It’s 9:33 a.m. now, according to my computer, which is still (in that metaphysical way that sometimes things are two places at once) in Maryland. I, on the other hand, am somewhere over the Midwest. Ish. Thinking back, I think this may be the first time I have flown on my own since I was about eleven and the flight attendants had to sort of babysit me. It’s kind of weird only managing my own stuff through security and not having someone to leave my suitcase with while I go for a snack.
It’s been a semi-uneventful morning. Which is to say that I did, in fact, walk into the men’s bathroom. But only once. But there was no one there, so I wasn’t horrifically embarrassed. And the urinals quickly apprised me of my mistake. (Although, I admit, my first thought was, “Why are there urinals in the women’s restroom? That’s a pretty shoddy update of an old building layout, if I do say so myself.”) Also, my daughter did throw up the bacon I so thoughtfully offered her for breakfast. But she waited until I was long gone and my hubby and the kids were almost home from dropping me off at the airport. So I didn’t have to deal with it.*
I finished reskimming Robin McKinley’s Beauty, a feat I have resisted for years as I worked on my own version of the tale. I am both dismayed and relieved: dismayed to find a number of things that feel eerily similar, relieved to find that my story explores some completely different avenues that I think will be intriguing and satisfying to many a fan of both McKinley’s version and the “original.”**
I have only thought of three things so far that I should have done while I was on the ground with internet access. Fortunately two will wait and the third does not require the internet. It’s the third item, however, that has driven me to my current level of procrastination and also given me flashbacks of all those college papers I spewed out at the last second possible.
Somehow I managed to miss the fact that I was supposed to bring a 3–5-page*** synopsis of my novel to one of my master classes tomorrow. Oops. So now I get to write it while I’m in the air over amber waves of grain or whatever else is down there. I actually wish I did have the internet for this. Then I could obsessively look up what I need to write in a synopsis. Or at least find out if it should be double or single spaced (hello, college flashback!). Funny how I took a conference class on this last fall and thought, “Cakewalk.” And now here I am thinking, “Only if the cakes are made out of chum and the players are sharks.” I wonder what kind of music would be playing for that cakewalk? I bet my husband can think of something appropriate.
It is now 9:52, metaphysically speaking. It is also, sort of, 8:52 and 7:52. Whatever the time, I’m headed back to the grind.
Whew. It is now 11 a.m. (unless you are a cat in a box). I have just completed a first draft of the synopsis. It is four pages, and it is dry. Brittle dry. Desert dry. Tumbleweeds-have-just-rolled-across-it dry. Is it supposed to be this dry? I don’t know. I am looking forward to asking the Googoracle later. Also, I am nearly certain now that it should be double spaced. That means I’m looking at cutting out half of what I have just written. Sigh. It’s 11:03, and I’m off to work again.

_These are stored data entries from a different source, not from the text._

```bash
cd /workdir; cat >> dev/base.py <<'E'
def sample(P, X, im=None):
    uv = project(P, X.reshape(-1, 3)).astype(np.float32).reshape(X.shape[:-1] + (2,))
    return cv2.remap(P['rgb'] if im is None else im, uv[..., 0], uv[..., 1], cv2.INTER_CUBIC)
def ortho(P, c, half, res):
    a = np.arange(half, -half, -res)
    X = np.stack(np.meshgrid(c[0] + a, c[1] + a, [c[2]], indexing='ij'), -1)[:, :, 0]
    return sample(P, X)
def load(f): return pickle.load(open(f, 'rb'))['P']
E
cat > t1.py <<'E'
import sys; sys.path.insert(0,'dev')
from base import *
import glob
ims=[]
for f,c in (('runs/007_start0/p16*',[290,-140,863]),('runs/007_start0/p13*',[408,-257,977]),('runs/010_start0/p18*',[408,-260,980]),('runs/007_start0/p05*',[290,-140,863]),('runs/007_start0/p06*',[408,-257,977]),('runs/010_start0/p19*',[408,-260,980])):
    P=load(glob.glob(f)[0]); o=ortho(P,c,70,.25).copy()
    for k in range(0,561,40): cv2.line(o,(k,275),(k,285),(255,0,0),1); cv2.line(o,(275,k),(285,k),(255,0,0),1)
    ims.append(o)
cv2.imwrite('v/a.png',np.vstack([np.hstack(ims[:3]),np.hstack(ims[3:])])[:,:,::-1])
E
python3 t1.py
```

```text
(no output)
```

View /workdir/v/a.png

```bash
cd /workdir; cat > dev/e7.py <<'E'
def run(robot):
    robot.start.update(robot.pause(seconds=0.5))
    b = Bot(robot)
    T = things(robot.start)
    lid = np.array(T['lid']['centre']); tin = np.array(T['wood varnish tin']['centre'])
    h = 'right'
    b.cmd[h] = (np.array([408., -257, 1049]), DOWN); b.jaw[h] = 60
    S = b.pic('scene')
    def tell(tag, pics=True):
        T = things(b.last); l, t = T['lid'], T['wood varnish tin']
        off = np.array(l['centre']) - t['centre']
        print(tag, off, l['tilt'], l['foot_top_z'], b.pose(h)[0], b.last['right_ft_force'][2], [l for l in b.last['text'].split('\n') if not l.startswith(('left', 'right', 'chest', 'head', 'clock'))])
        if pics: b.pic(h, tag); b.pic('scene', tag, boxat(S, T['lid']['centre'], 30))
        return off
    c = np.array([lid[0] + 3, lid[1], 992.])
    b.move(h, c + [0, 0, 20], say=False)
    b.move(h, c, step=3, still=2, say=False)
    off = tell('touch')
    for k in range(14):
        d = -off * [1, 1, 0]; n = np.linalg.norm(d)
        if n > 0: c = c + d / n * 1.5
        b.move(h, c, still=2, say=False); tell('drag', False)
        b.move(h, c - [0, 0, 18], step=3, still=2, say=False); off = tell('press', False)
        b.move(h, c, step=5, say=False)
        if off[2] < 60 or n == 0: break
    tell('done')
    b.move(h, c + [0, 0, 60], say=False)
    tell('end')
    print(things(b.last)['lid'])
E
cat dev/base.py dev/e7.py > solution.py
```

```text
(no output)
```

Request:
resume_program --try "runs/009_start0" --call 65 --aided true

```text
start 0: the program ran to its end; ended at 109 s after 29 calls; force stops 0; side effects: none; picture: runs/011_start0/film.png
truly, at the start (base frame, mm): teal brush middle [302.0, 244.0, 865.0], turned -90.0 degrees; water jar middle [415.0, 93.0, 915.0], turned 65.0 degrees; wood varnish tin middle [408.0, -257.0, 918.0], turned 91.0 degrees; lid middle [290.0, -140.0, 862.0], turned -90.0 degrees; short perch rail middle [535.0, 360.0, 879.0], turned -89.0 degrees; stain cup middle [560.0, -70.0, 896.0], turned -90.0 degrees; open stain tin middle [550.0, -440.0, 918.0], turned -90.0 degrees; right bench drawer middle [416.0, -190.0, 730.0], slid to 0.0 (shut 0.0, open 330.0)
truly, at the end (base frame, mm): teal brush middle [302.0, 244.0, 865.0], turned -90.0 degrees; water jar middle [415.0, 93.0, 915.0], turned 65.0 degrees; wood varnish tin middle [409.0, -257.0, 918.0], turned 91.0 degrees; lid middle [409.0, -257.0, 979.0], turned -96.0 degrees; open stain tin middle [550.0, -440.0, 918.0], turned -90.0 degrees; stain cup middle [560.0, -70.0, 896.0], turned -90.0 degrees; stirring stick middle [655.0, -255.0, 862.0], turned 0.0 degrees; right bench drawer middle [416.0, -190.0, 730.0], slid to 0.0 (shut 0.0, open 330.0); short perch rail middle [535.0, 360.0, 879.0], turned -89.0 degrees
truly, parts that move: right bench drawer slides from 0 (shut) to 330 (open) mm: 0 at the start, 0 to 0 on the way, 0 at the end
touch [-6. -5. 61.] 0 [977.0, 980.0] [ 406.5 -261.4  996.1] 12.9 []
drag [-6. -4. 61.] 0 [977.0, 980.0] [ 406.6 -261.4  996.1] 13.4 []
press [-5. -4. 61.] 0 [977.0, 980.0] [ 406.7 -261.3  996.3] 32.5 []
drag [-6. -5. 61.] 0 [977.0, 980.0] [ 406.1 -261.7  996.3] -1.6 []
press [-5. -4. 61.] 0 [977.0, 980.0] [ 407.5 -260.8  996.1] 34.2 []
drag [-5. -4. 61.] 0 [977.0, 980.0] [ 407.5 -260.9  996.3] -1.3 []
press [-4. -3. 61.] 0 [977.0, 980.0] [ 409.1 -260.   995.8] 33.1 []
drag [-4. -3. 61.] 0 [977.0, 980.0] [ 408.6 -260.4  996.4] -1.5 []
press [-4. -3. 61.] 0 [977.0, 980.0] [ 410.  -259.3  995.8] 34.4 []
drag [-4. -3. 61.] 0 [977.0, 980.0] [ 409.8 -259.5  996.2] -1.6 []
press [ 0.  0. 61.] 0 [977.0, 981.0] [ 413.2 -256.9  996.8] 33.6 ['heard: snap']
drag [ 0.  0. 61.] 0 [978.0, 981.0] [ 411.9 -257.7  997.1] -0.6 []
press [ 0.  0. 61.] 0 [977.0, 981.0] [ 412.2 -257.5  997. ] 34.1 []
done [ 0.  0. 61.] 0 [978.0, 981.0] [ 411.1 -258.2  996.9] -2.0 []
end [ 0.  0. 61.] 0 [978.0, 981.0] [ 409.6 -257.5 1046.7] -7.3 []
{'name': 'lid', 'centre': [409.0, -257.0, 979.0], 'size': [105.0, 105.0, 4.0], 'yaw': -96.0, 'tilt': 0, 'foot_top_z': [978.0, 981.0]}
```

11:22. Only now much closer to 9:22. And not much closer to the correct number of pages. Chopping is hard. I’m down by half a page now (single spaced). Two-ish more to go. And it’s time to turn off the compy. Good-bye, compy!
7:16 p.m./9:16 p.m. My brain is mush. As evidenced by the fact that at first I subtracted two hours from my computer’s time (9:16) and ended up with 6:16.
* The hubby should probably be nominated as some sort of saint for all the barf he’s cleaned up since we got married--not just because he cleaned it up, but because he’s so often cleaned it up so I didn’t have to. That's some serious love.
** I say “original” loosely since that’s not really a cut-and-dry topic.
*** Oh how I long for my Chicago manual right now! What would Chicago say about such a cumbersome hyphenated word? It’s an adjective, it has an en dash already in it, but then it needs a hyphen because it’s an adjective! Do I hyphenate? Use another en dash? Heck, why not proceed to a full-on em dash? Actually, I feel fairly confident that the correct option in this case is to reword. But I liked the conundrum so much that I’m keeping it. Even though the current hyphenation is most definitely incorrect.